Oh just sell a cathedral or two ... stop building that temple to fundamentalist theology, Moore College, and splash the cash to assuage your guilt ...

No, better to not go there, and instead look at what the reptiles make of it all, now that their dream of a broken NBN has come to pass ...

Sure enough,  the reptile technology pages make for much laughter. This is a snapshot of yesterdays top stories ...



Uh huh, down at the bottom was that recycling of the NBN's unseemly and unwholesome praise of itself, developed by the usual ploy of getting a mob to come up with a result much desired ...

Well minister, as we all know, it's wise to know the answer to an inquiry before it starts ...


The Australian can reveal ...

... that research into the NBN, commissioned by the NBN and revealed by the NBN ... assures the world that everything's hunky dory ..

Could it get any more pathetic? No doubt some boffin in the NBN thought it was a jolly whiz and a jape.

Drop out some research and then watch the reptiles scramble to report the good news, so Penn and Teller celebrate yet another fine example of the art of distraction...

Meanwhile ...


Oh, after the hunky dory comes the warning?


Ah that'd be the known unknowns, or are they the unknown unknowns?

The ones that Malware paid a shitload of money for, before hoping to dump the unholy mess back into the hands of private vultures, or perhaps Telstra, which these days is much the same thing ...

Of course, it's helpful to remember previous bouts of blather, as recorded in Malcolm Turnbull's NBN is rolling according to plan - the new plan, that is ...

The-then communications minister Malcolm Turnbull and Tony Abbott announced earlier that year that a Coalition government would dump Labor's project, and spend a maximum of $29.5 billion on the construction of a network that was an amalgam of fibre to the home, fibre to neighbourhood junction boxes, fixed wireless, and satellite. 
All premises would have access to download speeds of between 25 and 100 megabits a second by 2016, and 50 to 100 megabits a second by 2019, they said. 
After winning power in September 2013 and seeing inside the black box, Turnbull said the project would cost $41 billion, but that Labor's project would have cost up to $73 billion. The construction timeline was extended, and minimum download speeds were wound back. 
Then in August last year, weeks before he mounted his successful leadership challenge, Turnbull and the NBN Co changed tack again. 
It is the targets set last August for 8 million homes to be connected by 2020 and a total project cost of between $46 billion to $56 billion that the government and NBN Co are on track to achieve. In August, Turnbull and Morrow also claimed that Labor's fibre-to-the-home network would cost up to $84 billion if revived.

It's as comprehensive a set of lies as might be found, with Maiden also parroting in that piece how customers are satisfied with their second and third rate broadband ... according to NBN research ...

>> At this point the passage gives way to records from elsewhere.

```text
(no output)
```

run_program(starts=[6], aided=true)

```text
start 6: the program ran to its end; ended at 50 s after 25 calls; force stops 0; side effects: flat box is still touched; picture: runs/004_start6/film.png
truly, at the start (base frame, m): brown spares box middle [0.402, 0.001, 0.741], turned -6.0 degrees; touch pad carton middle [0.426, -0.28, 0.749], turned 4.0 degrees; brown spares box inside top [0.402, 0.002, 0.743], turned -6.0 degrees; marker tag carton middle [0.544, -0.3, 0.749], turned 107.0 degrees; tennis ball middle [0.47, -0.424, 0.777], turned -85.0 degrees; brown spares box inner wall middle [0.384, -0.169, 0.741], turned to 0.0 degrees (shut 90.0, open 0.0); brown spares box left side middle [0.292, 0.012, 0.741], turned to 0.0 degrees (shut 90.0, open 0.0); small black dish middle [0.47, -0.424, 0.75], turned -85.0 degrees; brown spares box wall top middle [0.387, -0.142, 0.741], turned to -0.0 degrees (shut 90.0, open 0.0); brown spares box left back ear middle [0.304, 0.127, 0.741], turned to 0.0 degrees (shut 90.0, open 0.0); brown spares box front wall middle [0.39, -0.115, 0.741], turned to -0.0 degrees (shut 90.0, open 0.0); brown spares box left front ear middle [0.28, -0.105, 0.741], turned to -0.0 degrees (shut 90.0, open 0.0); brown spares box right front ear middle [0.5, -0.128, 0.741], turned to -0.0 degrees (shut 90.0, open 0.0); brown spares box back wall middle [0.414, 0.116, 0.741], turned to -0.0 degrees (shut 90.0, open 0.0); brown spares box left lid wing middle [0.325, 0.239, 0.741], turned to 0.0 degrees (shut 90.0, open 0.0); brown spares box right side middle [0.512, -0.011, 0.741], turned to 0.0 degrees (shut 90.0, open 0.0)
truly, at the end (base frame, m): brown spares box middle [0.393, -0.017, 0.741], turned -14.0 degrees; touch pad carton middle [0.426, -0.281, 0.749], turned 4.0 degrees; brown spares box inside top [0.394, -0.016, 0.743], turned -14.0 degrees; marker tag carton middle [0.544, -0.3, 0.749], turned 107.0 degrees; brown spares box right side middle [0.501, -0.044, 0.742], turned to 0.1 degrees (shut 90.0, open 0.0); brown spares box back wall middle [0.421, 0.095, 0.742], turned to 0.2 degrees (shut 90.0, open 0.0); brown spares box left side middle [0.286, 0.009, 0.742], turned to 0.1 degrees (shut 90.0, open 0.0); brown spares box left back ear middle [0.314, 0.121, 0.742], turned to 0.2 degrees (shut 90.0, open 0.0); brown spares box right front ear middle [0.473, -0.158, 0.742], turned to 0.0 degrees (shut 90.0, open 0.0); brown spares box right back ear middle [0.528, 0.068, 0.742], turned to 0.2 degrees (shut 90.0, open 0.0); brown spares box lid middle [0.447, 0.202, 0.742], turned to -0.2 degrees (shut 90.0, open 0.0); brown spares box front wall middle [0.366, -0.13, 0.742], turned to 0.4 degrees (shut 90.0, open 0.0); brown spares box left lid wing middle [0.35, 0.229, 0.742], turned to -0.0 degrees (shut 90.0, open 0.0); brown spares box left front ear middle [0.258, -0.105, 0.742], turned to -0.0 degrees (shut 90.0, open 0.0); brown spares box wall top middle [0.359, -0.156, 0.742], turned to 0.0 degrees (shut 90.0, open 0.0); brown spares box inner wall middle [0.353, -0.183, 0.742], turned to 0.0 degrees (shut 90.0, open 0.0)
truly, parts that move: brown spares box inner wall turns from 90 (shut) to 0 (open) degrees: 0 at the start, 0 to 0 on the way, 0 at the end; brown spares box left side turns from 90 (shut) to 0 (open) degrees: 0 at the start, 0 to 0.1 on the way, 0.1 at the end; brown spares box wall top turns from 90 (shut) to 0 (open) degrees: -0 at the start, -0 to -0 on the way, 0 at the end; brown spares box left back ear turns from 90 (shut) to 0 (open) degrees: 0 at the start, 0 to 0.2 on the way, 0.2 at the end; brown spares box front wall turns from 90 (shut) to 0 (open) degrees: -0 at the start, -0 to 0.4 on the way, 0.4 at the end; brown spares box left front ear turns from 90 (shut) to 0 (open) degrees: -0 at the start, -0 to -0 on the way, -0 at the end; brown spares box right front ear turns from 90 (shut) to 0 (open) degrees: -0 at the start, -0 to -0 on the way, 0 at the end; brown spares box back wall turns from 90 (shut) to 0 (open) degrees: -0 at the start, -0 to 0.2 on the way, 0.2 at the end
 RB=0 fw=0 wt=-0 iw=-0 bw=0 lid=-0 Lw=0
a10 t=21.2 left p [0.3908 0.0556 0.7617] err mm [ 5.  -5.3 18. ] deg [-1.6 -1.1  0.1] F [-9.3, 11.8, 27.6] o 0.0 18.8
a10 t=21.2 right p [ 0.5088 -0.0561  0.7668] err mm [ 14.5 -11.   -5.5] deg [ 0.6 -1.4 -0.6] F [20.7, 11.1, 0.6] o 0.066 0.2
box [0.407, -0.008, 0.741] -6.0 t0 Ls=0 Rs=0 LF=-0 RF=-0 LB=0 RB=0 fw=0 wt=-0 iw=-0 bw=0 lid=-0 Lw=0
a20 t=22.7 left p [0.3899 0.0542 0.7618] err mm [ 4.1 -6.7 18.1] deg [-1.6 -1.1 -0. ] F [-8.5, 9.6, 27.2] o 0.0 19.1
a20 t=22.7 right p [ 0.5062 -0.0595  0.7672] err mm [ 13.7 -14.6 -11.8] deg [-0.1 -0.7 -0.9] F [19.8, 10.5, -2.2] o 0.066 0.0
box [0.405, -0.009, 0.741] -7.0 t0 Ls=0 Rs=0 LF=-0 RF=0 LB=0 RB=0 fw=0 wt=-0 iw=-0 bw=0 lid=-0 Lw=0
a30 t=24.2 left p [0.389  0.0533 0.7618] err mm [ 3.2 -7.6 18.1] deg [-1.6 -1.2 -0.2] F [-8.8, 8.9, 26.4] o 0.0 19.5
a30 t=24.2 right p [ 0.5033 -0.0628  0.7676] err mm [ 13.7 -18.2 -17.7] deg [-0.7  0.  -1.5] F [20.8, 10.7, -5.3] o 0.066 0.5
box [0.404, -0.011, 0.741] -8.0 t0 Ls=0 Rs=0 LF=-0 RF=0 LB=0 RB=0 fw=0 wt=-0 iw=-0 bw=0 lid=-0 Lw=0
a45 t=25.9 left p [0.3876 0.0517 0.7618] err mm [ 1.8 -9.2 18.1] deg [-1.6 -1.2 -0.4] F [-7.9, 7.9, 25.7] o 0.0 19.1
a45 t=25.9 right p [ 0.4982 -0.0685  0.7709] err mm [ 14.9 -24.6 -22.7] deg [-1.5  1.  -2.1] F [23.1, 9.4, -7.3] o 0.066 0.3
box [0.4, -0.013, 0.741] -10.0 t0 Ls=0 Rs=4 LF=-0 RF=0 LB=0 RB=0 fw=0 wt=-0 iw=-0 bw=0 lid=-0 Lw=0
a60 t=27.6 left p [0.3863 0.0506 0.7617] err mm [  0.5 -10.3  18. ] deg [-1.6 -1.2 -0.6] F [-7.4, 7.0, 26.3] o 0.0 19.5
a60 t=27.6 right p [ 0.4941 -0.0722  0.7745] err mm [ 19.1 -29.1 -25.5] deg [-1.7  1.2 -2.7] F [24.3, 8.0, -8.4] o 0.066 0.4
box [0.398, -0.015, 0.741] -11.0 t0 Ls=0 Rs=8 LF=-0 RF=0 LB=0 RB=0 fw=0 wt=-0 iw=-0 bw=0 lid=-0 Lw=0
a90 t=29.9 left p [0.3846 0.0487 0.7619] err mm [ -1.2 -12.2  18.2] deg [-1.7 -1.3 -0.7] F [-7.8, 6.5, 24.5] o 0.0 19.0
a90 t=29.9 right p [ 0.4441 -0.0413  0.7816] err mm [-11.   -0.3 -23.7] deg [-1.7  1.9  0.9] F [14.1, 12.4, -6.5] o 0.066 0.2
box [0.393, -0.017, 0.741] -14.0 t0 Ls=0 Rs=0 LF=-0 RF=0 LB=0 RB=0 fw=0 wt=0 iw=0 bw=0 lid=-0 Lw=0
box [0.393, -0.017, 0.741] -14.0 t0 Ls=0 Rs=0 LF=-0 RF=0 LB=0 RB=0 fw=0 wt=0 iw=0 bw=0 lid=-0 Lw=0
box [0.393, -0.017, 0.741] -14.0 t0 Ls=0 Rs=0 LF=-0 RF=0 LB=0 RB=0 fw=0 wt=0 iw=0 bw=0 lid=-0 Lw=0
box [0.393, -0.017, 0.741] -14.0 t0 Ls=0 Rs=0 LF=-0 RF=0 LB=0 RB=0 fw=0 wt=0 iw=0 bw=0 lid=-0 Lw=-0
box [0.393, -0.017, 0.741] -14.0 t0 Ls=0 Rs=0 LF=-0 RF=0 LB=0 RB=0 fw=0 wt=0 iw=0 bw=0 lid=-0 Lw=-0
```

And yet ... and yet ... each day the pond is irritated at the way the private sector delivered fast connectivity to inner city Sydney apartments long before the NBN arrived.

And then the late arrival, spurned at least by some who saw no need to change, tried to exert their right to a monopoly, because it was a threat to their business model and because wannabe, inept monopolies must do what wannabe monopolies must do...

Because right from the beginning the roll-out was mis-planned and badly executed, and now the dumping of second rate offerings in a hodge podge fashion around the land is being celebrated as a consummation of Malware's dream ...

It was around this time that the pond took a look at this reptile piece ...


Oh fuck, what drivel. The entrepreneurs lurking in the woodwork.

They don't even lurk in a hard drive?

What entrepreneurs? What new services? Netflix is a new service? Stan and Presto regurgitating American product is a new service?

That's it? Recycling Hollywood product is the beginning and the end of the entrepreneurial dream?

That's the best Morrow's got to offer? It'll help Netflix and a few others with deep enough pockets and a willingness to go along with territorial limitations and geoblocking beloved of Hollywood, and that's it?

So provided the NBN is good enough for streaming the latest Hollywood crap, that's good enough ...

It's such a debilitating sense of what the unknown unknowns might have offered ...

The pond's tip to any young entrepreneur? If you've got a good idea for the intertubes, head off to the United States ... you'll find no life here, though you might find a second rate service.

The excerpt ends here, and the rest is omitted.